ECLI:NL:CRVB:2025:1395
Centrale Raad van Beroep
- Wraking
- Rechtspraak.nl
Verzoek om wraking niet-ontvankelijk verklaard wegens te late indiening
In deze zaak heeft de Centrale Raad van Beroep op 18 september 2025 uitspraak gedaan over een verzoek om wraking van de behandelend rechters. Verzoekers, bestaande uit drie personen, hebben het verzoek ingediend na een zitting op 14 augustus 2025, waarbij zij hoger beroep hadden ingesteld tegen eerdere uitspraken. Het verzoek om wraking werd echter pas drie weken na de zitting ingediend, wat volgens de Raad in strijd is met artikel 8:16, eerste lid, van de Algemene wet bestuursrecht (Awb).
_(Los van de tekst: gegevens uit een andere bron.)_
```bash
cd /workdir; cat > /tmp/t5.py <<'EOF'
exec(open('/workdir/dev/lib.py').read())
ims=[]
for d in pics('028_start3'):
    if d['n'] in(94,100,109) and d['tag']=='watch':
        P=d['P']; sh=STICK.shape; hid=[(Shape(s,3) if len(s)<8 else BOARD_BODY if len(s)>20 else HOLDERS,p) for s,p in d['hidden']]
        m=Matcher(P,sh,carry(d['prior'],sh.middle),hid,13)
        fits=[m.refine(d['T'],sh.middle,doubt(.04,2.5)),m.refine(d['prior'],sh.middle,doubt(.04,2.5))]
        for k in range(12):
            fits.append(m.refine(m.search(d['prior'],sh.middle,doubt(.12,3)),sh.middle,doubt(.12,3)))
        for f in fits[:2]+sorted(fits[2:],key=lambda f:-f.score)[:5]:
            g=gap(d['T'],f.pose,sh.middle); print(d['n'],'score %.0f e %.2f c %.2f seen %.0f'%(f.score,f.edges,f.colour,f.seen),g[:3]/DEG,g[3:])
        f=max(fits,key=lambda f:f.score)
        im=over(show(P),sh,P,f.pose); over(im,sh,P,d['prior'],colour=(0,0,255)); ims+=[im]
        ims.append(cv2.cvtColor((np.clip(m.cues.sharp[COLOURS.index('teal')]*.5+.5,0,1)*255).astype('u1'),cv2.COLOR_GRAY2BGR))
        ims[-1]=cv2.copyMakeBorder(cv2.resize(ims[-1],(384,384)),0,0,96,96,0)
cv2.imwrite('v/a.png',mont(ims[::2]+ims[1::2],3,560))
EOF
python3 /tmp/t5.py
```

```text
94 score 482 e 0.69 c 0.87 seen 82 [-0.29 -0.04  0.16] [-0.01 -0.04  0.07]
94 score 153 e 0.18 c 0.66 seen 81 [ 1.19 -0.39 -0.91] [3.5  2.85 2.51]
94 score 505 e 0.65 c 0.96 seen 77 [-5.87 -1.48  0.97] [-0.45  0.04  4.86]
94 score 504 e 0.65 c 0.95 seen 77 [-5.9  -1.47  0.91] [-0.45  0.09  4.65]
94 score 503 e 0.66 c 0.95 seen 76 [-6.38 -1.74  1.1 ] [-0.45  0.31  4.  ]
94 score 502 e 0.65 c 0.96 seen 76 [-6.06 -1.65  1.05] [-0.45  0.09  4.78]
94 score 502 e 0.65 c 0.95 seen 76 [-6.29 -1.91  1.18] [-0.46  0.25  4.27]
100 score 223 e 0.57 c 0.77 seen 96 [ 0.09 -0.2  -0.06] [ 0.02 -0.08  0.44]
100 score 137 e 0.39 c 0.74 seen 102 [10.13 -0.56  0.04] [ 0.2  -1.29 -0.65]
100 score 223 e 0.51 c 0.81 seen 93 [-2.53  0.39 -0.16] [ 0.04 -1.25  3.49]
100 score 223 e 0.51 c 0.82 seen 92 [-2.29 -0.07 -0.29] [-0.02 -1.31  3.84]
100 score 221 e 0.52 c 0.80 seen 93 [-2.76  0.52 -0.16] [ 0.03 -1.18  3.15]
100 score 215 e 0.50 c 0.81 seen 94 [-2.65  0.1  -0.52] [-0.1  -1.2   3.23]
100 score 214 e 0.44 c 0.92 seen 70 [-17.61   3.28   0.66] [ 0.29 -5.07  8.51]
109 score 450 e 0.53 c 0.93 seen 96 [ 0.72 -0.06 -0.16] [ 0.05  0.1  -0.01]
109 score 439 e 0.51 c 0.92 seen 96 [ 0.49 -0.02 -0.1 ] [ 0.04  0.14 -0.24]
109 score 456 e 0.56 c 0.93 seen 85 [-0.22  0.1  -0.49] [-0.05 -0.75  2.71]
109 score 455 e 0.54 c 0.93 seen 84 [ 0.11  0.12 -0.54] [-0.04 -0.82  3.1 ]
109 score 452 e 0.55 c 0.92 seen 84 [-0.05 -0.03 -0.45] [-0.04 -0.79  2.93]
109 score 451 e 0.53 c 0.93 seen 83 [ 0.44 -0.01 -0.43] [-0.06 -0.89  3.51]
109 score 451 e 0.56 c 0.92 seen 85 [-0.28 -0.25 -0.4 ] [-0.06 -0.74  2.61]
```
De Raad oordeelde dat de verzoekers niet tijdig hebben gehandeld, aangezien de feiten en omstandigheden die aanleiding gaven tot het wrakingsverzoek al bekend waren na de zitting. De verzoekers voerden aan dat zij tijd nodig hadden om overleg te voeren en zaken uit te zoeken, maar de Raad wees erop dat een verzoek om wraking zo snel mogelijk moet worden ingediend na bekendwording van de feiten die twijfels over de onpartijdigheid van de rechter oproepen. De Raad verklaarde het verzoek om wraking dan ook niet-ontvankelijk, in overeenstemming met de geldende rechtspraak. De beslissing werd genomen door een meervoudige kamer, met T. Dompeling als voorzitter, en werd openbaar uitgesproken op dezelfde datum.